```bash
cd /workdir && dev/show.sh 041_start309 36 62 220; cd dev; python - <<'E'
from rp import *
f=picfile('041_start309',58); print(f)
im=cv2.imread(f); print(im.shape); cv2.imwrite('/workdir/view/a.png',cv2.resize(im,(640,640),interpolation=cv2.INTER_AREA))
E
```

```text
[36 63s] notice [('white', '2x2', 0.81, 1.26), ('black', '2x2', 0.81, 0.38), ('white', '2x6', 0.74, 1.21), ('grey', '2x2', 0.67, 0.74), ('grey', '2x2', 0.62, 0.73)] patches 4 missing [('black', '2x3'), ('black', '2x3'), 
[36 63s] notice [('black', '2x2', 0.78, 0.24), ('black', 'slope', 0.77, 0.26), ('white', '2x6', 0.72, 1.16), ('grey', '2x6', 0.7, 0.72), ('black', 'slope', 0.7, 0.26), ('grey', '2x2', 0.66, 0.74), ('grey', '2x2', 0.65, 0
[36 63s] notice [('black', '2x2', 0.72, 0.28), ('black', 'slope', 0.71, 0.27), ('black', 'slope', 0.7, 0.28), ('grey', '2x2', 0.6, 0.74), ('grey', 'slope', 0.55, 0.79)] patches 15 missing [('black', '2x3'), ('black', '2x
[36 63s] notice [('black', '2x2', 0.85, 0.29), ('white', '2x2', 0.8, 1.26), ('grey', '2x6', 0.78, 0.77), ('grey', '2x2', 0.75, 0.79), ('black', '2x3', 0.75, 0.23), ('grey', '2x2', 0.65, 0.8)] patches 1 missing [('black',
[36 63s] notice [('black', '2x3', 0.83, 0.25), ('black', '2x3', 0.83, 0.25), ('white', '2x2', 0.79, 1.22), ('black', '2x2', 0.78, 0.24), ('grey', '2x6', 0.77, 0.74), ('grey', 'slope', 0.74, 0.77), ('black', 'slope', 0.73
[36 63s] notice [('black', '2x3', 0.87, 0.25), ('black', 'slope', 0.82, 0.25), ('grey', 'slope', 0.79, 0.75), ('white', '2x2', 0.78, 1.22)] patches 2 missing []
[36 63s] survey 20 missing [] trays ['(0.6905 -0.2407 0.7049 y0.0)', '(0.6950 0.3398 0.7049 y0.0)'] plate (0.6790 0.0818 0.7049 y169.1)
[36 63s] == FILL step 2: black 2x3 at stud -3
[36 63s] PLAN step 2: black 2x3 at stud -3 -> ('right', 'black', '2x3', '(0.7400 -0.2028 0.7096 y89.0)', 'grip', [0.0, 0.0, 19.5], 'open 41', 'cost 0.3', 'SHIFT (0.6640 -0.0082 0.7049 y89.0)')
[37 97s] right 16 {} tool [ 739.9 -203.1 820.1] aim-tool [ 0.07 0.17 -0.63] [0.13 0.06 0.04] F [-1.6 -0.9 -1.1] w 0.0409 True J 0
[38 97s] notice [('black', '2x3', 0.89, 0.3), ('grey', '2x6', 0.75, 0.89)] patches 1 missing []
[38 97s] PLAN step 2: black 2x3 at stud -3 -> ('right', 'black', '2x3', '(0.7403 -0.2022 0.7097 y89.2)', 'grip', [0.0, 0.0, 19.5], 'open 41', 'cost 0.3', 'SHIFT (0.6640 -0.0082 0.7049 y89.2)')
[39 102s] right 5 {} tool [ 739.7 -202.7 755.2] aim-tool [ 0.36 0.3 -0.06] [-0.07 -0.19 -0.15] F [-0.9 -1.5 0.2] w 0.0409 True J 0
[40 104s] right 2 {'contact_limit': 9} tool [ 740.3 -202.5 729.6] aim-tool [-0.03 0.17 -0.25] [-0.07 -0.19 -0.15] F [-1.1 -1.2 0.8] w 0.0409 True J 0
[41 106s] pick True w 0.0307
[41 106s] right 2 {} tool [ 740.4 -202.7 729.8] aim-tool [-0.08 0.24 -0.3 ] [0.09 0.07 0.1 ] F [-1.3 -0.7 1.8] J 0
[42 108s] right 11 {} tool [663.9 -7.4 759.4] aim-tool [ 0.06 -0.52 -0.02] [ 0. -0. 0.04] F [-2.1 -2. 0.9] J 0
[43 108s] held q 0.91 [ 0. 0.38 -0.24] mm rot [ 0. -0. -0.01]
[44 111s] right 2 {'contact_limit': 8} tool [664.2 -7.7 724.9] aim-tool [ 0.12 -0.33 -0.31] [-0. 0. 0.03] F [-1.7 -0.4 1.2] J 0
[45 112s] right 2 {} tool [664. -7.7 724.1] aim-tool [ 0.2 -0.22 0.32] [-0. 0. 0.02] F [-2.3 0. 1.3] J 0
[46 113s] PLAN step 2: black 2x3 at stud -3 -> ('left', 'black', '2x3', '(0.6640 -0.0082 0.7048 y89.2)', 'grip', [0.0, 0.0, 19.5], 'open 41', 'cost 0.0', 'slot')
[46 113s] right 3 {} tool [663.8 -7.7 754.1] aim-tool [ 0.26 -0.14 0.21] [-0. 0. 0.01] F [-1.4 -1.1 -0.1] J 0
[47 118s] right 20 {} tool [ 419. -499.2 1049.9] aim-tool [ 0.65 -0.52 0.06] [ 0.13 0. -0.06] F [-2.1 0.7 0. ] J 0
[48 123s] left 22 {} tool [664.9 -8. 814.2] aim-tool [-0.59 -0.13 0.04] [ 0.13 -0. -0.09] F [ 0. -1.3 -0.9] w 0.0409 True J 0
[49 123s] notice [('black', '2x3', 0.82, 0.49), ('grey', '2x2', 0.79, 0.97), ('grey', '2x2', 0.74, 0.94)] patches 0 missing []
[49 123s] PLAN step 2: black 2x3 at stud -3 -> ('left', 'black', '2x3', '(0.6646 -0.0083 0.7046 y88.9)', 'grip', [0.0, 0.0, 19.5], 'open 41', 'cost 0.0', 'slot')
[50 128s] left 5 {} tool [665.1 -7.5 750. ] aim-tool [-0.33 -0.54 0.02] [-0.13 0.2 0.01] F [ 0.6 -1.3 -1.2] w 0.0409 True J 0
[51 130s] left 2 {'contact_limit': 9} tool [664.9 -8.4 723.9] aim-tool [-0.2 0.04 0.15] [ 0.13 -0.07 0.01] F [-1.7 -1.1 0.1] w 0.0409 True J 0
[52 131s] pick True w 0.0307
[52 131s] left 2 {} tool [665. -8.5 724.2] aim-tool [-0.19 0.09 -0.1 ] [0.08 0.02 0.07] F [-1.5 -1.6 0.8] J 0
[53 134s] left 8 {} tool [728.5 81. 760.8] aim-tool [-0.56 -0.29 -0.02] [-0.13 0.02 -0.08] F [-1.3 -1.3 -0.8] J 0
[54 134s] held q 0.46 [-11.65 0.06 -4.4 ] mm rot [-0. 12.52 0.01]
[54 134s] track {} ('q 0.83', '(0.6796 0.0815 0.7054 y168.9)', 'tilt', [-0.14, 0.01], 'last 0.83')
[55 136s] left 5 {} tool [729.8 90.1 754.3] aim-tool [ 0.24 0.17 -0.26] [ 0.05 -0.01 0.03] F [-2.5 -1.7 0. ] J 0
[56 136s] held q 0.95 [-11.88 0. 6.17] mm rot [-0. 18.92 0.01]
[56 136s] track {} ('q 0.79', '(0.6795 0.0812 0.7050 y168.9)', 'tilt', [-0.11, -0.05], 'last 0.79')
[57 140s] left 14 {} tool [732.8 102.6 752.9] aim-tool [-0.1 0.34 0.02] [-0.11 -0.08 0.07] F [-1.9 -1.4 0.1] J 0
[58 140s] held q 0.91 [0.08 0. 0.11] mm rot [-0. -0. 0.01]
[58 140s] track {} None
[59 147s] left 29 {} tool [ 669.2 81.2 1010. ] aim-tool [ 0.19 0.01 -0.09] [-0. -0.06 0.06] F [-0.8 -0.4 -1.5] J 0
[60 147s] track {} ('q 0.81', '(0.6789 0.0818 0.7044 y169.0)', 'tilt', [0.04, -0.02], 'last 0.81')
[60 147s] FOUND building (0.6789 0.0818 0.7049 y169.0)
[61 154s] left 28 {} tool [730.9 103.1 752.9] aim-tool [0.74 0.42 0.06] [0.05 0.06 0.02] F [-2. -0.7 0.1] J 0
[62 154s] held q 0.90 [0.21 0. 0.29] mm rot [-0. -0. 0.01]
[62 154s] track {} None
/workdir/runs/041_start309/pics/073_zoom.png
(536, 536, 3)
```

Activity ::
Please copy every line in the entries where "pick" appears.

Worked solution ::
[41 106s] pick True w 0.0307
[52 131s] pick True w 0.0307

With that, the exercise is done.